O antigo ministro da Defesa António Vitorino sai em defesa de um reforço da capacidade militar da Comunidade de Países de Língua Portuguesa, que está a cumprir vinte anos de existência. O antigo comissário europeu defendeu que a CPLP tem espaço para desenvolver uma componente de segurança e de defesa muito mais eficaz do que tem feito até aqui.

"Nos últimos 20 anos não aconteceu isso porque há sempre um parceiro relutante. O Brasil tem sempre uma visão muito particular destas matérias. Em segundo lugar há um grande desequilíbrio na capacidade militar dos vários países da CPLP", analisa Vitorino, para quem a identidade de um grupo de países passa não só pela cultura e pela economia como pelo papel que podem ter nas instâncias internacionais, incluindo as de segurança.

Um afastamento sem sentido

A relação entre a Europa e África tem sido oscilante no período pós-colonial. António Vitorino reconhece que o continente africano é hoje menos importante para a Europa do que há 10 ou 15 anos. "E contudo, a evidência vai no sentido contrário. As migrações vêm sobretudo de África. O Norte de África está em convulsão com uma ditadura militar no Egipto e a Líbia desfeita e toda a zona é uma preocupação para a União Europeia. E contudo, África não está no topo das prioridades políticas europeias", complementa o antigo comissário europeu.

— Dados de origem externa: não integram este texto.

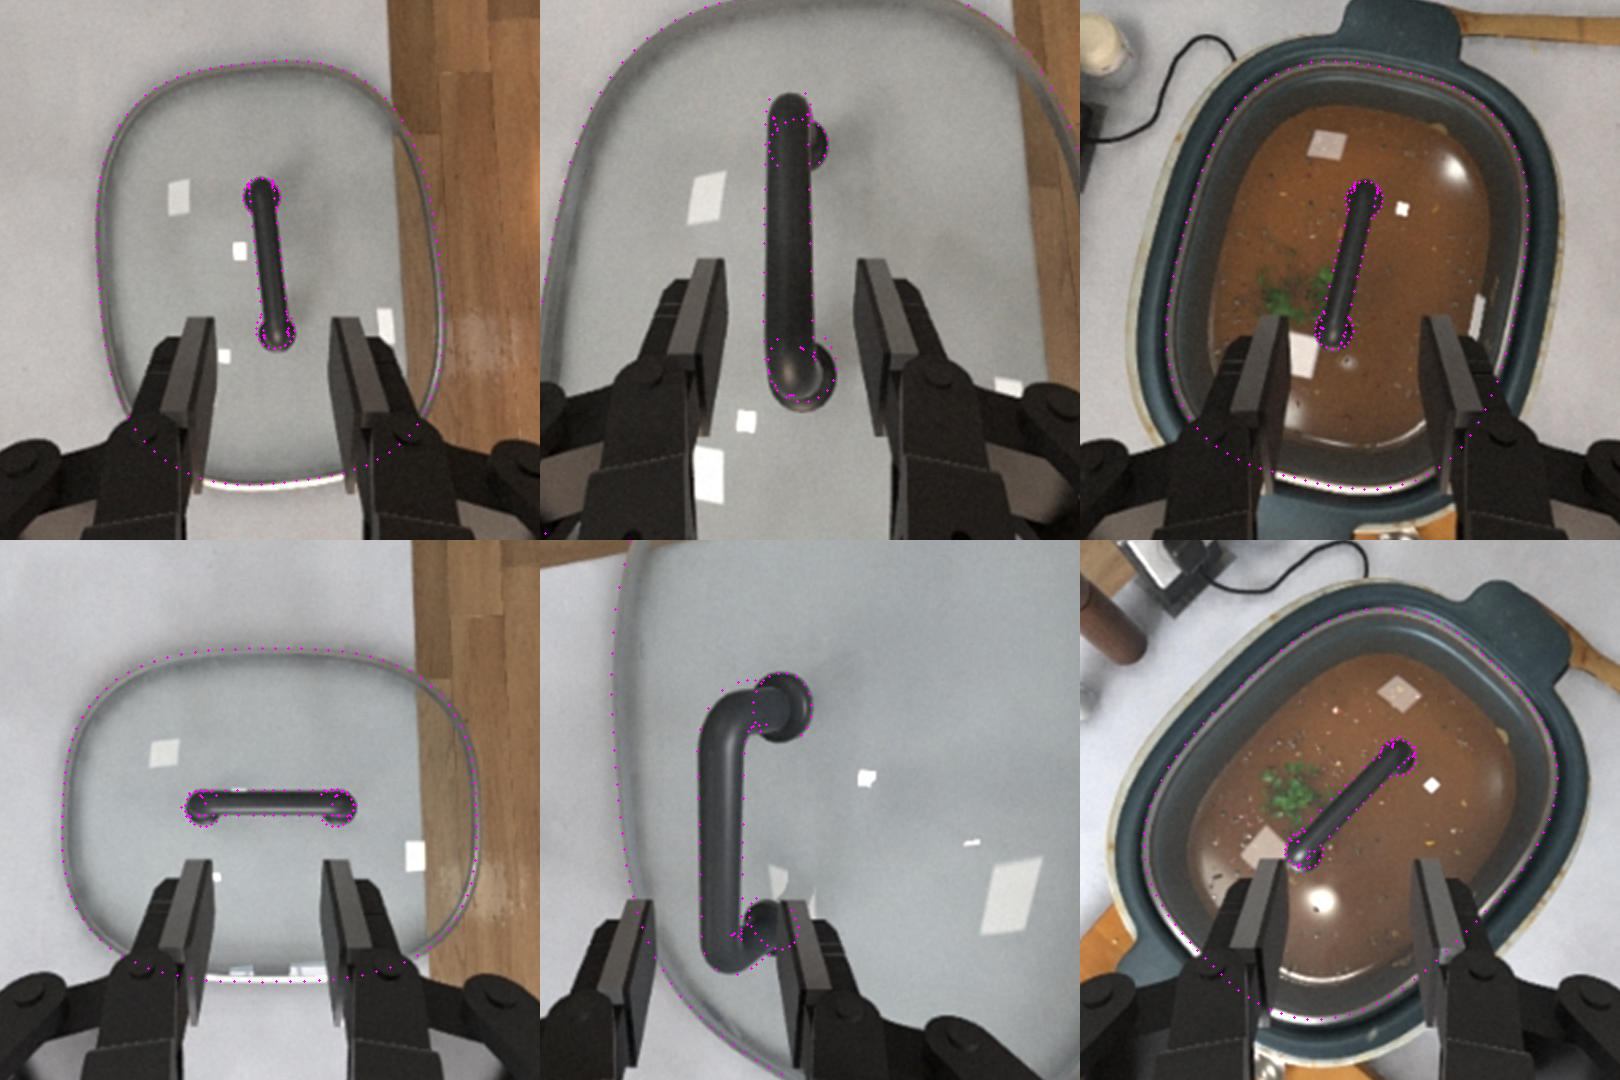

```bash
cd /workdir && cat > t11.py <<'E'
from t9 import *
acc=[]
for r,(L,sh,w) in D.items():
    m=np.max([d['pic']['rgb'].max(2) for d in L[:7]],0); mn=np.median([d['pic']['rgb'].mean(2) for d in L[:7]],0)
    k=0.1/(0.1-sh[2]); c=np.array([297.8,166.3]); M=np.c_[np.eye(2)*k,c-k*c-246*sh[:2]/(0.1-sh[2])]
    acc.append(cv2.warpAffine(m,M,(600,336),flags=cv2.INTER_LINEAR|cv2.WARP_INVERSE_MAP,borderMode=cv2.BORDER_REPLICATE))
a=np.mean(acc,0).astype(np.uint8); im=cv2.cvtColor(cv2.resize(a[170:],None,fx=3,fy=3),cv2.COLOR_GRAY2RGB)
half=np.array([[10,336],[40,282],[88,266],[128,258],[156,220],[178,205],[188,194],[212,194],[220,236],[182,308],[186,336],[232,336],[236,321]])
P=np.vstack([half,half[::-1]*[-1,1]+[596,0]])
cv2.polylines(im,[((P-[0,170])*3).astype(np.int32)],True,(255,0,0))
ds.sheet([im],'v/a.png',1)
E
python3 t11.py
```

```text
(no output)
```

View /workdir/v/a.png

Há muito tempo que se diz que África é o continente do futuro. "Sim, mas está cada vez mais próximo", diz Santana Lopes para quem essa realidade está à vista em termos económicos com oportunidades para investidores e empresários. "Haverá cada vez mais condições apesar das dificuldades que todos os continentes têm", acrescenta o antigo primeiro-ministro para quem falta de atenção da Europa face a África "é um erro crasso de visão".